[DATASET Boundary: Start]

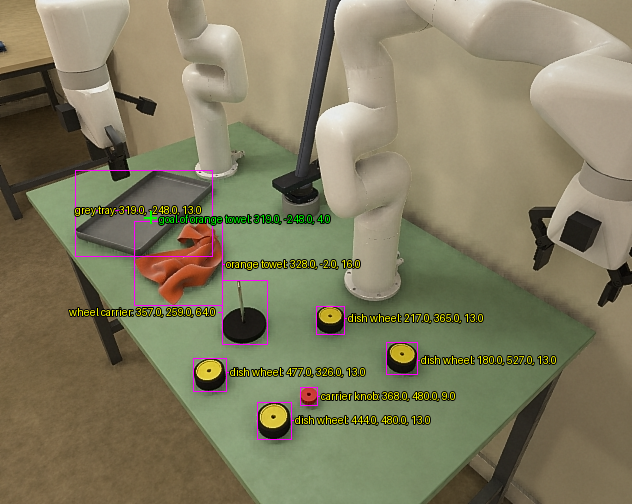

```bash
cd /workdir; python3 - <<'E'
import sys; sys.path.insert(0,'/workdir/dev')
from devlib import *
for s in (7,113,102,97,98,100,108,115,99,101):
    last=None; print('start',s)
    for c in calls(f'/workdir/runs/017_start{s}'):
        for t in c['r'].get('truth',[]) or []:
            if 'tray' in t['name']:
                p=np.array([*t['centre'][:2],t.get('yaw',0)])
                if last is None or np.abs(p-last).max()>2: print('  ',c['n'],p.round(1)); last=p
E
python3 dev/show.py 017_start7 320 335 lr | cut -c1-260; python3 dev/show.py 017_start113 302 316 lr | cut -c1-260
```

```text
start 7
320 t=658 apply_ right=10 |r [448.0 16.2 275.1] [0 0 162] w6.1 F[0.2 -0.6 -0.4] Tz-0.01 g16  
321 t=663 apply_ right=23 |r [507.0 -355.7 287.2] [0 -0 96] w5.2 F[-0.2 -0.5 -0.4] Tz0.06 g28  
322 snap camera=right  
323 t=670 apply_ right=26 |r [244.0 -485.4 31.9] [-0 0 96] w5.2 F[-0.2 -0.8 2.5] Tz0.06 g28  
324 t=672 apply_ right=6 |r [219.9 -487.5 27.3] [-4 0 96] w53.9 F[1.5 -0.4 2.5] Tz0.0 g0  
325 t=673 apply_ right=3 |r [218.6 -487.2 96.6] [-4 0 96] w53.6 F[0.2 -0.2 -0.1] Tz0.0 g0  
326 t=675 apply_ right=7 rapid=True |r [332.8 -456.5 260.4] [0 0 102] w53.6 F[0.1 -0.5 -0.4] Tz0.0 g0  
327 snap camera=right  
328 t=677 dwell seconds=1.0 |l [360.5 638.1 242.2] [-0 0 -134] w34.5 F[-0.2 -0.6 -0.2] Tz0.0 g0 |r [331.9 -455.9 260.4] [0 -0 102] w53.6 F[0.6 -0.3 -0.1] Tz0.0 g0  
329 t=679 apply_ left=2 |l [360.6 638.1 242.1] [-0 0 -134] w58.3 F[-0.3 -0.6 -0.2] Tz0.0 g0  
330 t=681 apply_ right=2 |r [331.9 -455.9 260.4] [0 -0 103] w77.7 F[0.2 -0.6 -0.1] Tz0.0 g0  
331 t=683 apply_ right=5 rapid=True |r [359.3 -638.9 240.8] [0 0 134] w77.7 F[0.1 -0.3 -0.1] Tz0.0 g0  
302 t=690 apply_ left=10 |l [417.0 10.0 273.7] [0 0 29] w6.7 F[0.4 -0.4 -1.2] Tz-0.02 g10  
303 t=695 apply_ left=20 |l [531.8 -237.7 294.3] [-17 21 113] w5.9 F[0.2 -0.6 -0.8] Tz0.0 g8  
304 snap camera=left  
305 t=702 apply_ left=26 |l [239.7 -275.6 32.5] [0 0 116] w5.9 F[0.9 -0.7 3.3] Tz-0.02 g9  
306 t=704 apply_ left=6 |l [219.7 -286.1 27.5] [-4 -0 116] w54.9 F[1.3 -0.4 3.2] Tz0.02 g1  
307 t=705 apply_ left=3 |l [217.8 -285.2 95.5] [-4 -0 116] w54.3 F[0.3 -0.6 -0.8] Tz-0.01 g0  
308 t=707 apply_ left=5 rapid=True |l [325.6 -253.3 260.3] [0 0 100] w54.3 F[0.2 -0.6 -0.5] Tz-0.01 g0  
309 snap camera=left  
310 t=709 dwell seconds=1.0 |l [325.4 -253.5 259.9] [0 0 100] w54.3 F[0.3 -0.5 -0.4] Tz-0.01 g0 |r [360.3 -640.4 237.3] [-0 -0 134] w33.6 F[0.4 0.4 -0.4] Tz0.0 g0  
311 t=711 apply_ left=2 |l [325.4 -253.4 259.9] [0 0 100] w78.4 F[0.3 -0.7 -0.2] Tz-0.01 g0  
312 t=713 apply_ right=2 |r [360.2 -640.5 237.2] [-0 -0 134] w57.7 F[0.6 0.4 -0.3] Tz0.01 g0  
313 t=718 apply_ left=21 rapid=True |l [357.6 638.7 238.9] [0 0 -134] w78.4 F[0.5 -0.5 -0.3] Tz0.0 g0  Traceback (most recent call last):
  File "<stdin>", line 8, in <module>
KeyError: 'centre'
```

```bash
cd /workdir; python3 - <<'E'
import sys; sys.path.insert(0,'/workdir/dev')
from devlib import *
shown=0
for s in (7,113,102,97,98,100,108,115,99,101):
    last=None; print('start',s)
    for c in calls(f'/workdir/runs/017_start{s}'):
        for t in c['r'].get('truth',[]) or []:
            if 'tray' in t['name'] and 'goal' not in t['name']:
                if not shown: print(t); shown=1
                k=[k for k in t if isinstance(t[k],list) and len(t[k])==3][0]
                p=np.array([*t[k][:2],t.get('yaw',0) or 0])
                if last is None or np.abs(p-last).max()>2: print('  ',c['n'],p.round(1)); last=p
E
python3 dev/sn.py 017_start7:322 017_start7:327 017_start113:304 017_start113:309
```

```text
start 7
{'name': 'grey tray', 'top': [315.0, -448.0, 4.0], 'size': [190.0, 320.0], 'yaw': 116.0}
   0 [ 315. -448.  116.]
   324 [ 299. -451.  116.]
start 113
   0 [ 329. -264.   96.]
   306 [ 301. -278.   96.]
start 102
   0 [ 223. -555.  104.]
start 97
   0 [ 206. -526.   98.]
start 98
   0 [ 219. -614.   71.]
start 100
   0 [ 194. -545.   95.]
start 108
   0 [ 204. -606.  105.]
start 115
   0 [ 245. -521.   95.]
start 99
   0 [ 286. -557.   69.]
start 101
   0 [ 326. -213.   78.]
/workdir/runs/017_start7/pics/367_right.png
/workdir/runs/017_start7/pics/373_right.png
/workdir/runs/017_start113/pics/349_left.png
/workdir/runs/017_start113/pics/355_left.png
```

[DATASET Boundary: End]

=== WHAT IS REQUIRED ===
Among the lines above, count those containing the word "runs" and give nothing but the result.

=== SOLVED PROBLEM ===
6